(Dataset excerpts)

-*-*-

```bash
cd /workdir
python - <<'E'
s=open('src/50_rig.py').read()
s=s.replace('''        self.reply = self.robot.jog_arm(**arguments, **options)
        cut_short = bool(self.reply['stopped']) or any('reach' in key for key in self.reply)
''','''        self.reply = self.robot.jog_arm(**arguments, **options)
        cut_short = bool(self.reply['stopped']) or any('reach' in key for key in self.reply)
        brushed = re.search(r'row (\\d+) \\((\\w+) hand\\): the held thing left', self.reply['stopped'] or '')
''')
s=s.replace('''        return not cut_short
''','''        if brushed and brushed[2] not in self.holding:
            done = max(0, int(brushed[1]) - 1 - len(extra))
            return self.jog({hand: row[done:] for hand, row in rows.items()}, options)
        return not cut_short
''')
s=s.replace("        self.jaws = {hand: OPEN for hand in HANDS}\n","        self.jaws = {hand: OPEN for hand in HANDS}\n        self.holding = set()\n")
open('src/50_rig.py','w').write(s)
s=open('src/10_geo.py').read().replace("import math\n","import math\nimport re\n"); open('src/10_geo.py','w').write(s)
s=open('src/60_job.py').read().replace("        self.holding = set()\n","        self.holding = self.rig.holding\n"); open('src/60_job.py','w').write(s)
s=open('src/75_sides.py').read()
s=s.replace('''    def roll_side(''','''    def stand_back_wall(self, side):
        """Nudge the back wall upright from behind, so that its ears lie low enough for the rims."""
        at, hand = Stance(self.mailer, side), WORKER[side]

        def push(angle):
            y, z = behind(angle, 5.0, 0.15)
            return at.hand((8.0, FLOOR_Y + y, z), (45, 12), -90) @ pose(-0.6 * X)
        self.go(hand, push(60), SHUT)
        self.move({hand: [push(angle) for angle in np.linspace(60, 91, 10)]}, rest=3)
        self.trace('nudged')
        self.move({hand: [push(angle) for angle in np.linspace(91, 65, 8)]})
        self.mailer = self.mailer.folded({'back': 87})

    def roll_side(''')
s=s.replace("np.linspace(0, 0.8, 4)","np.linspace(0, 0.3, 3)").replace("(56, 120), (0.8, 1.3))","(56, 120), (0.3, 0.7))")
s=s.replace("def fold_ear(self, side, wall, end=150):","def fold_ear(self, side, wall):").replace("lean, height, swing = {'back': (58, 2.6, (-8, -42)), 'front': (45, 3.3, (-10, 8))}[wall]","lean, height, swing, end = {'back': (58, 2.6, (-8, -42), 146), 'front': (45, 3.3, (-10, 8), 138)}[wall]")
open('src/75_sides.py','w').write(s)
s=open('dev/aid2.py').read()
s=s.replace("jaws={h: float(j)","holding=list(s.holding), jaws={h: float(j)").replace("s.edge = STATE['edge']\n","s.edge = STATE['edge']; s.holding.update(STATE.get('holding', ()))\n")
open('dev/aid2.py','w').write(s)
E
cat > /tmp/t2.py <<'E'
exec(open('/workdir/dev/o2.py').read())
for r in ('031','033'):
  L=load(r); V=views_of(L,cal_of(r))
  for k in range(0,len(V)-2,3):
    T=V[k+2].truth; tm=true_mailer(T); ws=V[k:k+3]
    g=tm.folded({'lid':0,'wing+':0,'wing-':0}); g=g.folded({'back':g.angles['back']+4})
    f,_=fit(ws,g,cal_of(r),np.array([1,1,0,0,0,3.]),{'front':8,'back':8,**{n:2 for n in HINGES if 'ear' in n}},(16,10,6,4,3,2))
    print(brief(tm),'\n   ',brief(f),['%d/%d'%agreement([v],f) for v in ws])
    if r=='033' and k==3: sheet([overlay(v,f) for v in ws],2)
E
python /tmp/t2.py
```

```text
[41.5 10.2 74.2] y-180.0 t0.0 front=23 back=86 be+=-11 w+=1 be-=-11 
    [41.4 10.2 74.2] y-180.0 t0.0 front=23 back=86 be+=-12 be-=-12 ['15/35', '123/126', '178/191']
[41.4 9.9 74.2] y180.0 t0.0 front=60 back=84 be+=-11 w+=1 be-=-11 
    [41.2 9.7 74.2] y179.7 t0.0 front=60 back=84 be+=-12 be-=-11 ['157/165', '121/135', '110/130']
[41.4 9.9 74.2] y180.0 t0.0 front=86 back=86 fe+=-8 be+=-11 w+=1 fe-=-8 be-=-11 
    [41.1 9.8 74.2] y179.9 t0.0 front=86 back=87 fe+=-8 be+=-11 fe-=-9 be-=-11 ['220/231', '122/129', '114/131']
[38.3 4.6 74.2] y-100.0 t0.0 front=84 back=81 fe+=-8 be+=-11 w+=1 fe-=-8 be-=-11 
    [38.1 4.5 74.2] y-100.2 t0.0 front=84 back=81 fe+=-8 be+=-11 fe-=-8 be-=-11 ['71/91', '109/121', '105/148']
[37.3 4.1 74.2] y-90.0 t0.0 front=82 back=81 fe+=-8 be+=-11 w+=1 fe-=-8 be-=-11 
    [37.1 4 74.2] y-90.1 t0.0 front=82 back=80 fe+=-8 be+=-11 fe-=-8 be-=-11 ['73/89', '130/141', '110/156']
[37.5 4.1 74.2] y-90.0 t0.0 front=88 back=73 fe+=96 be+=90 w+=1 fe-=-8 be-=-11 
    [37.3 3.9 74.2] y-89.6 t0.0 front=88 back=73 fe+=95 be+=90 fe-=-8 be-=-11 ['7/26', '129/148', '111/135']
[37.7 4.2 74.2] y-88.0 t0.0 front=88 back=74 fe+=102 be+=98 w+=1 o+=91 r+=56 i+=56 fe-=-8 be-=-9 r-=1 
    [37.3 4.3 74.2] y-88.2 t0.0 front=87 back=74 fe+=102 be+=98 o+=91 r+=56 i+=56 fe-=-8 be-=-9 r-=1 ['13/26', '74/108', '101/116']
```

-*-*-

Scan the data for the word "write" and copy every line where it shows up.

open('src/50_rig.py','w').write(s)
s=open('src/10_geo.py').read().replace("import math\n","import math\nimport re\n"); open('src/10_geo.py','w').write(s)
s=open('src/60_job.py').read().replace("        self.holding = set()\n","        self.holding = self.rig.holding\n"); open('src/60_job.py','w').write(s)
open('src/75_sides.py','w').write(s)
open('dev/aid2.py','w').write(s)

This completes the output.